Ricardo Diaz Zeferino's Death Shows The Danger Of Owning A Waistband

Diaz Zeferino was unarmed and doesn't appear to have been particularly threatening.
In this June 2, 2013, frame from Gardena Police Department dash-cam video, officers aim their guns at Ricardo Diaz-Zeferino, right, and two friends while investigating a bicycle theft in Gardena, Calif. Moments later police fatally shot Diaz-Zeferino. Hours after a federal judge ordered the release of videos sought by The Associated Press and other news organizations Tuesday, July 14, 2015, a federal appeals court has issued a stay blocking release of the video. (Gardena Police Department)
In this June 2, 2013, frame from Gardena Police Department dash-cam video, officers aim their guns at Ricardo Diaz-Zeferino, right, and two friends while investigating a bicycle theft in Gardena, Calif. Moments later police fatally shot Diaz-Zeferino. Hours after a federal judge ordered the release of videos sought by The Associated Press and other news organizations Tuesday, July 14, 2015, a federal appeals court has issued a stay blocking release of the video. (Gardena Police Department)
Credit: Gardena Police Department.
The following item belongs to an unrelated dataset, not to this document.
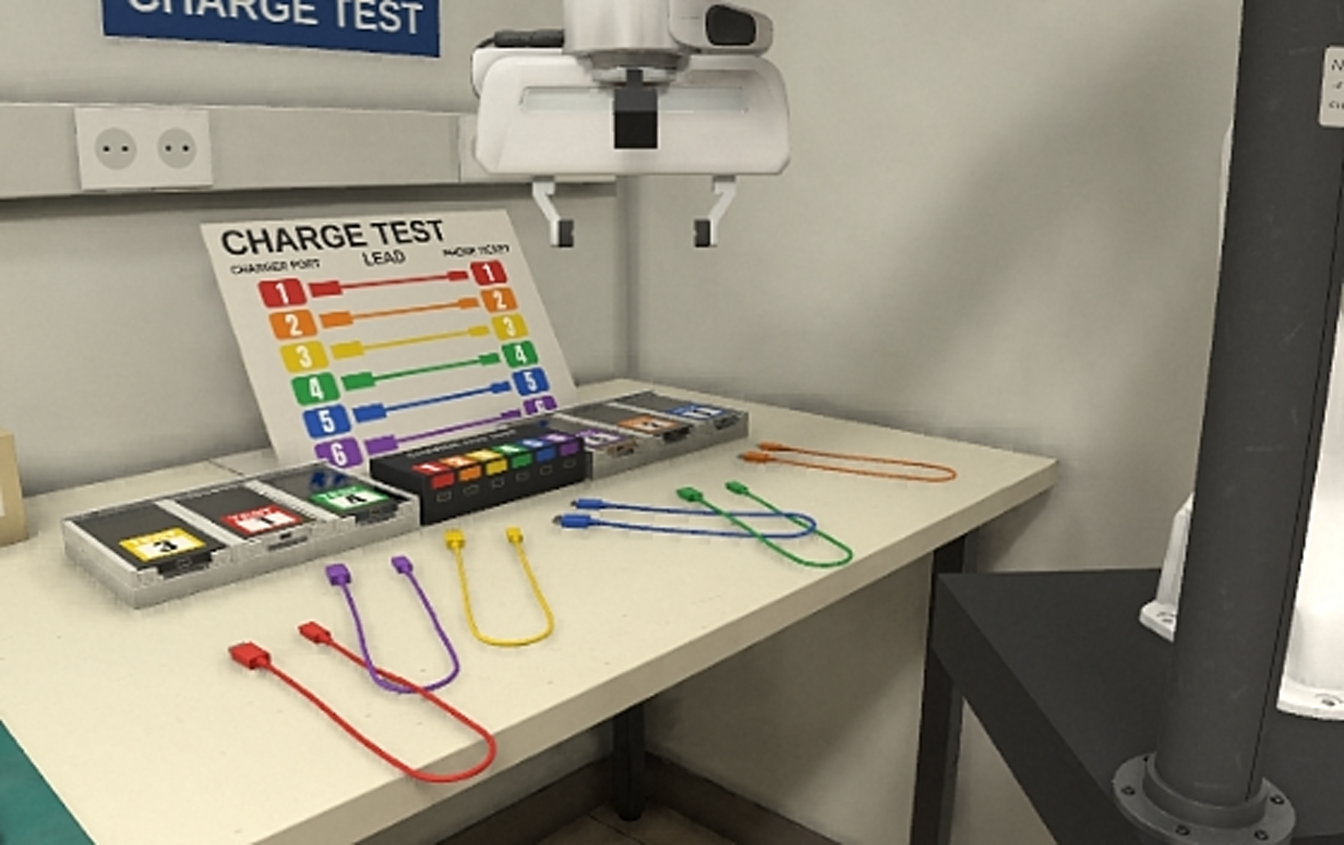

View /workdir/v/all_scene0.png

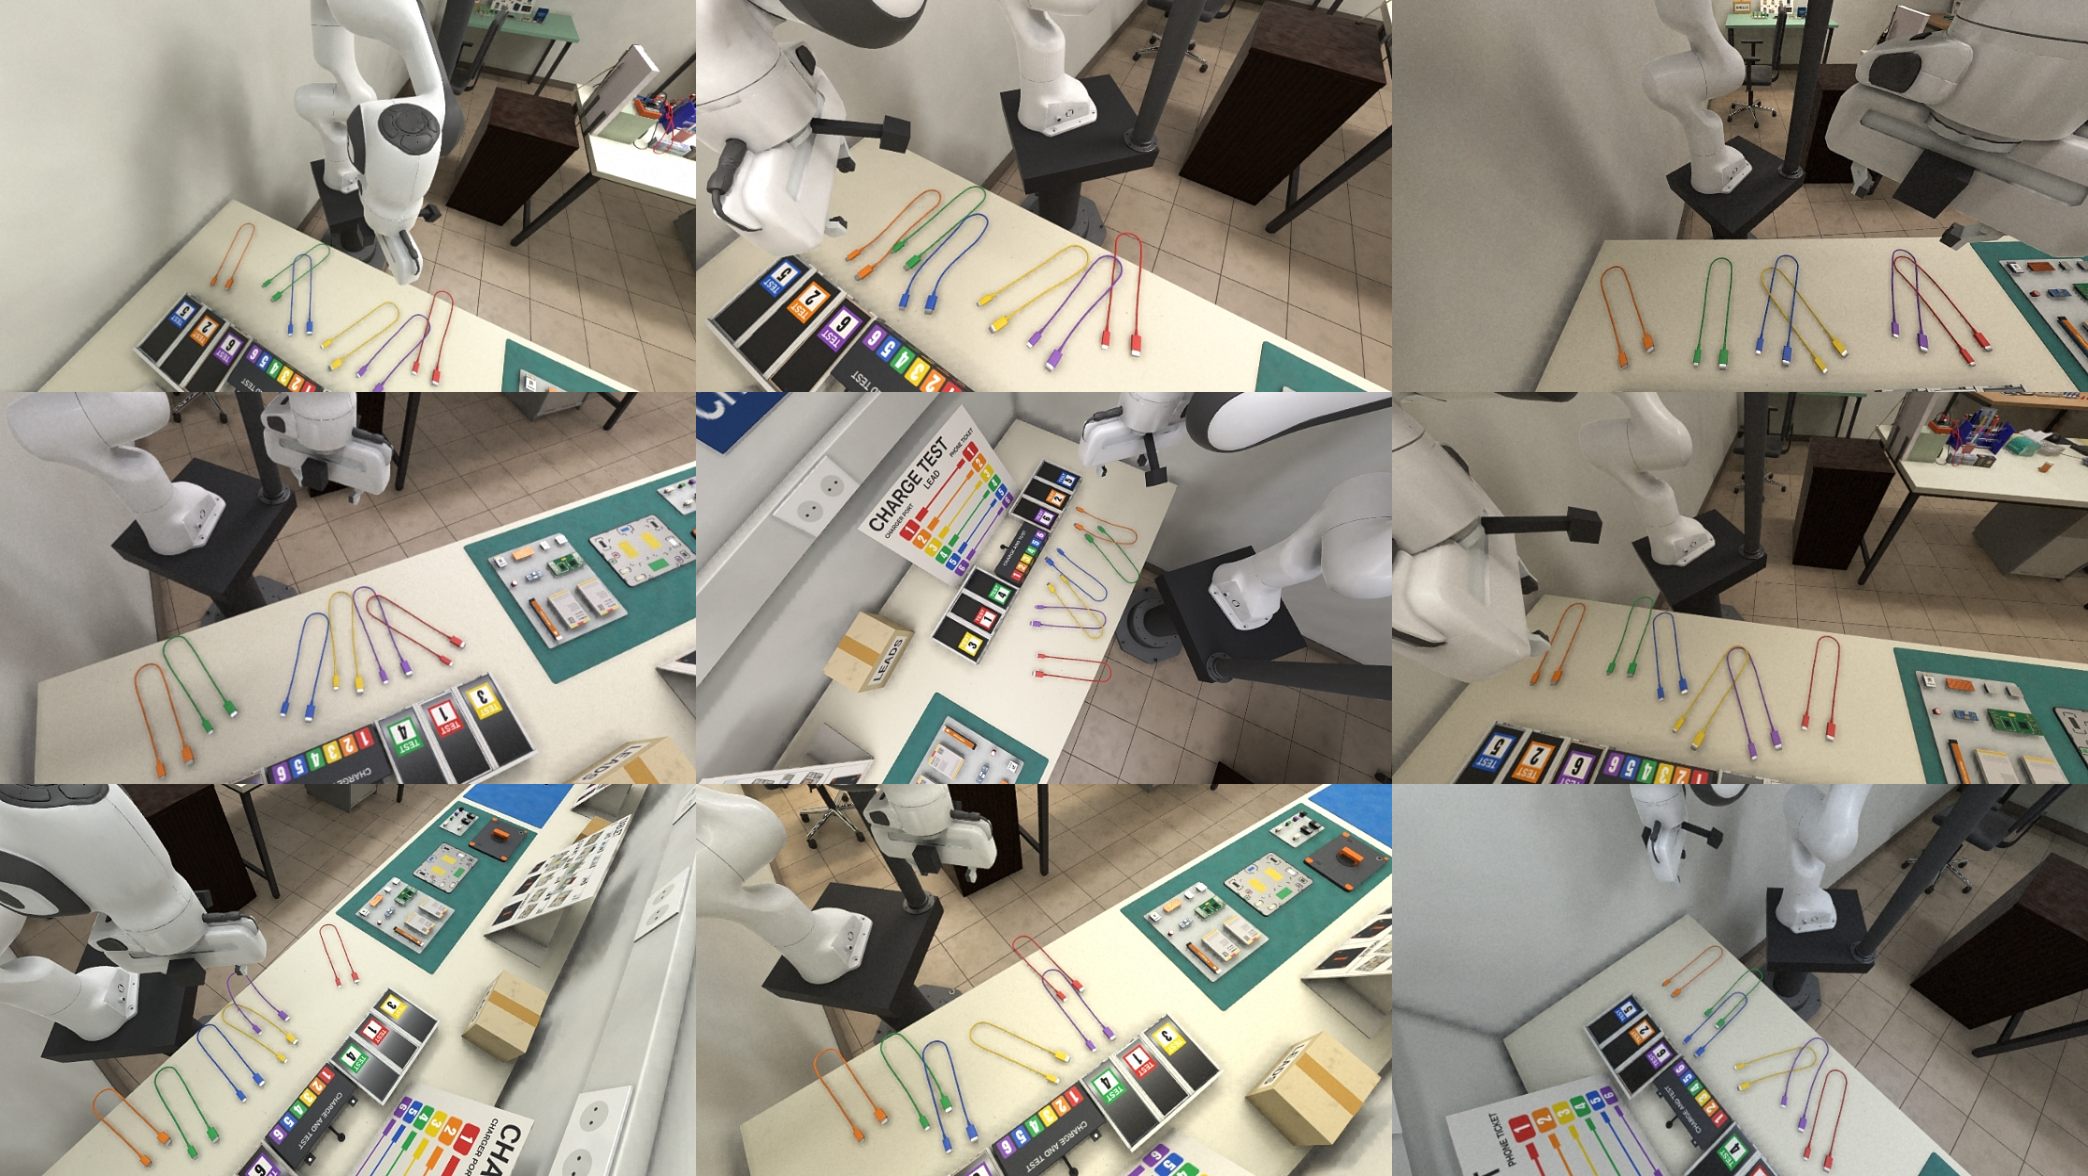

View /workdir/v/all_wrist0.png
In this June 2, 2013, frame from Gardena Police Department dash-cam video, officers aim their guns at Ricardo Diaz-Zeferino, right, and two friends while investigating a bicycle theft in Gardena, California.

After police officers fatally shot Ricardo Diaz Zeferino in June 2013, the L.A. County Sheriff's Department said that Diaz Zeferino had been reaching for his waistband instead of holding his hands up, the Los Angeles Times reported at the time.

This week, a judge ordered police to release video footage of the incident. The videos show Diaz Zeferino disobeying police by casually swinging his arms before the officers opened fire. The video has sparked a national outcry, since Diaz Zeferino was unarmed and doesn't appear to have been particularly threatening.

The 2013 shooting was one of many in which an unarmed person provoked police by allegedly moving his hands near his waistband. Criminal suspects often do hide weapons in their waistbands, but as seen in the many instances of police shooting unarmed people, or shooting at them, it seems anyone whose hand goes near his waistband won't necessarily get the benefit of the doubt.

This story is an updated version of a previous one compiling officer-involved waistband shootings. We've added information about Diaz Zeferino's case and a few others since the story first appeared in December 2014.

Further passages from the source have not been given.